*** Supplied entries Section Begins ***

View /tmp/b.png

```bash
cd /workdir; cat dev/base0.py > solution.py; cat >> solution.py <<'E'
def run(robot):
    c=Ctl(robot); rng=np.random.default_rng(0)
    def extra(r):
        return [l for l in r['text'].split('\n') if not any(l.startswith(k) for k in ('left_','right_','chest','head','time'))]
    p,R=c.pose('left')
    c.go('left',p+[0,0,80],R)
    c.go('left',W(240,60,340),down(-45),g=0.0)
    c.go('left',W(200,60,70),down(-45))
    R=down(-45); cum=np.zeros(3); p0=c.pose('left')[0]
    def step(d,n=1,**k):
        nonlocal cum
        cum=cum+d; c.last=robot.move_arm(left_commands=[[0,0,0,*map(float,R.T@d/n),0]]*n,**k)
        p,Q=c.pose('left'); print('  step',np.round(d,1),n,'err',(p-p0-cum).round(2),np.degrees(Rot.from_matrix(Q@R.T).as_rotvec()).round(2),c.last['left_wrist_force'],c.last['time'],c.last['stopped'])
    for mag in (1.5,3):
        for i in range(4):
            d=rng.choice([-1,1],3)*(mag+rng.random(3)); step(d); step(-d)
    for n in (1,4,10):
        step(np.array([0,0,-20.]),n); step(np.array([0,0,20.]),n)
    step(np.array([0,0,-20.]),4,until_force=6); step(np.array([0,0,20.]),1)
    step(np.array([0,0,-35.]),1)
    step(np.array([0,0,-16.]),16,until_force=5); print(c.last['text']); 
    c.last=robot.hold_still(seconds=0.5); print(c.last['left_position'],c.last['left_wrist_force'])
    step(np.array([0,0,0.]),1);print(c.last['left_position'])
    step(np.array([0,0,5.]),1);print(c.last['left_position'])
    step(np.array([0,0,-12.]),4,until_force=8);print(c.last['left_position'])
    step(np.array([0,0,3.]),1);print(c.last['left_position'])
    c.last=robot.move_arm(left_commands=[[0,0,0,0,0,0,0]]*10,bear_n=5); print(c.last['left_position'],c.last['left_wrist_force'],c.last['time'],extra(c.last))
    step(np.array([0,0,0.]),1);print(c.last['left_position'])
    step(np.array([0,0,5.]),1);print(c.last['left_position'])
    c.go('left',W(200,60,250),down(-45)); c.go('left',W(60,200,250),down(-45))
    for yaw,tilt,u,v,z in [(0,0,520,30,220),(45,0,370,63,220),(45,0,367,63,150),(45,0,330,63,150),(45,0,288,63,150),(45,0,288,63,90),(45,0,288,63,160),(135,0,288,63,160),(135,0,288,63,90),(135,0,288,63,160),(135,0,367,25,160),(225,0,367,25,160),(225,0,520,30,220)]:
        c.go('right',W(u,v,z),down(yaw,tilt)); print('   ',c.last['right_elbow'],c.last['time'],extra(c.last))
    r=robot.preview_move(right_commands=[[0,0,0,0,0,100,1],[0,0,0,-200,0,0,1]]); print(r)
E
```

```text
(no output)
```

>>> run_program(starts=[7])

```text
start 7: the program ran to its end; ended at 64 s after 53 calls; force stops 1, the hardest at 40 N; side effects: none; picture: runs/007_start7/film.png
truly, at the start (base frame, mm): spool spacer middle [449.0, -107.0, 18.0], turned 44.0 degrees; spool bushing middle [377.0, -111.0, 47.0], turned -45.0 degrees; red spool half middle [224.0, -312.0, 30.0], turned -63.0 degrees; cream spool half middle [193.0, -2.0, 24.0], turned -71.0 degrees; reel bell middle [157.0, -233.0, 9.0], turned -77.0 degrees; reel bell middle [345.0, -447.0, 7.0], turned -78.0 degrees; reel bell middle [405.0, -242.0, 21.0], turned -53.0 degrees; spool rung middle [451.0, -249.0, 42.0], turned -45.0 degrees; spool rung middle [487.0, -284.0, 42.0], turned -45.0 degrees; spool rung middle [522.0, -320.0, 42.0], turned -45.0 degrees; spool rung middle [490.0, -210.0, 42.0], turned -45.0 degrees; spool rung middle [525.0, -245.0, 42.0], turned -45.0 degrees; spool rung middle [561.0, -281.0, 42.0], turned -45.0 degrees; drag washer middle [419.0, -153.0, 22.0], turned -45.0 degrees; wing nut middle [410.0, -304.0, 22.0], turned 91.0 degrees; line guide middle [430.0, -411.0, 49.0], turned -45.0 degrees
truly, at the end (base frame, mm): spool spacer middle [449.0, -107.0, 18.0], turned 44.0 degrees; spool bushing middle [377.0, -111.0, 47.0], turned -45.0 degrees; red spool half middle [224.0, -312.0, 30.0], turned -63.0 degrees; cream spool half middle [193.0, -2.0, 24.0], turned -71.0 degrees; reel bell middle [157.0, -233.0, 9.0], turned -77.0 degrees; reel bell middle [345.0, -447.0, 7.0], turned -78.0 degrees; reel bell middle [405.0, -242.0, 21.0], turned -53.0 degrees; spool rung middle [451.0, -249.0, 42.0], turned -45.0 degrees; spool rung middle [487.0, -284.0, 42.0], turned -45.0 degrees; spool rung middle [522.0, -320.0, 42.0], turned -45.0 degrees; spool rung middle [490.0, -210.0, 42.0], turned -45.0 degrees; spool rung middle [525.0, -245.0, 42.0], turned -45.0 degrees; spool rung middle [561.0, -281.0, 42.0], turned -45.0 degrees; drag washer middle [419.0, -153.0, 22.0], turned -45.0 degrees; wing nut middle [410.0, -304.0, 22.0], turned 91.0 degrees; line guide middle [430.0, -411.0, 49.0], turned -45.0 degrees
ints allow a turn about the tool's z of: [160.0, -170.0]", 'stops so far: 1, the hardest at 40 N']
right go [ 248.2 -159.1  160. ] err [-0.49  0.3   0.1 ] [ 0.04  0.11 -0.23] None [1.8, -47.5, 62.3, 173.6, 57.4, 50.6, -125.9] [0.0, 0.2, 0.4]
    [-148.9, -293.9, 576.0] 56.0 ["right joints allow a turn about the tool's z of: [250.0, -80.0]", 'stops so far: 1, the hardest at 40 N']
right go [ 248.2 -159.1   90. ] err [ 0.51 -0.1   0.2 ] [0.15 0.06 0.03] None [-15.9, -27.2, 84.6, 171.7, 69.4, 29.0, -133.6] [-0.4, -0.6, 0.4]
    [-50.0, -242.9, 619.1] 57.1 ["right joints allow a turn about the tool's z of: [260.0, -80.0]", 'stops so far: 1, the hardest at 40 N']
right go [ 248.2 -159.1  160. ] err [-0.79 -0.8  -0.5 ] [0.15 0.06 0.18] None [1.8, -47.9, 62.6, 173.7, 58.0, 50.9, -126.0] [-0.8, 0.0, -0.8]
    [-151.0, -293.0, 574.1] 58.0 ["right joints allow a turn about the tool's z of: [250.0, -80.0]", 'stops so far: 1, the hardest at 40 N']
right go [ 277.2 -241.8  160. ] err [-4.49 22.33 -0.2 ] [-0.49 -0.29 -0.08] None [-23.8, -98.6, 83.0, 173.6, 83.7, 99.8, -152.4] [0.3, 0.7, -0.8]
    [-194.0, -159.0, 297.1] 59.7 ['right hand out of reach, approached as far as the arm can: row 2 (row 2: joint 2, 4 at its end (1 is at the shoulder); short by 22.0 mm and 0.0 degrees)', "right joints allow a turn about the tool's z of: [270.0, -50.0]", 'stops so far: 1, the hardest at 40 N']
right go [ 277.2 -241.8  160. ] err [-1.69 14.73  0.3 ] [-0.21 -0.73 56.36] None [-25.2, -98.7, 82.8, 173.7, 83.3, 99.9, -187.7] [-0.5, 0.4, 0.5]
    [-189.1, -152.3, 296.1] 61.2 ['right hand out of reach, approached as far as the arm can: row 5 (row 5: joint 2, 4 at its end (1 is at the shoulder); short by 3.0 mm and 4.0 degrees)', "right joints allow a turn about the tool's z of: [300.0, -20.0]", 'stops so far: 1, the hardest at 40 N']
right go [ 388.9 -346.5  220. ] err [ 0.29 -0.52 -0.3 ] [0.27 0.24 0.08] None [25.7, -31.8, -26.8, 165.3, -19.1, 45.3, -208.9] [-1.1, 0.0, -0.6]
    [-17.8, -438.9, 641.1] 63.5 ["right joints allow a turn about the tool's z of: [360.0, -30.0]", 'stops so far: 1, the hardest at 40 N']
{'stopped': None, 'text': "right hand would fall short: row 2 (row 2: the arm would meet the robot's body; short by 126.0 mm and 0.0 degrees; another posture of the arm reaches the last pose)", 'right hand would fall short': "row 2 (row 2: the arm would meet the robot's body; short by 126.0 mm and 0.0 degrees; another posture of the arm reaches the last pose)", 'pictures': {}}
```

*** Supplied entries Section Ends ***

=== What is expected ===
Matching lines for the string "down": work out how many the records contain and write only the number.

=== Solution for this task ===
5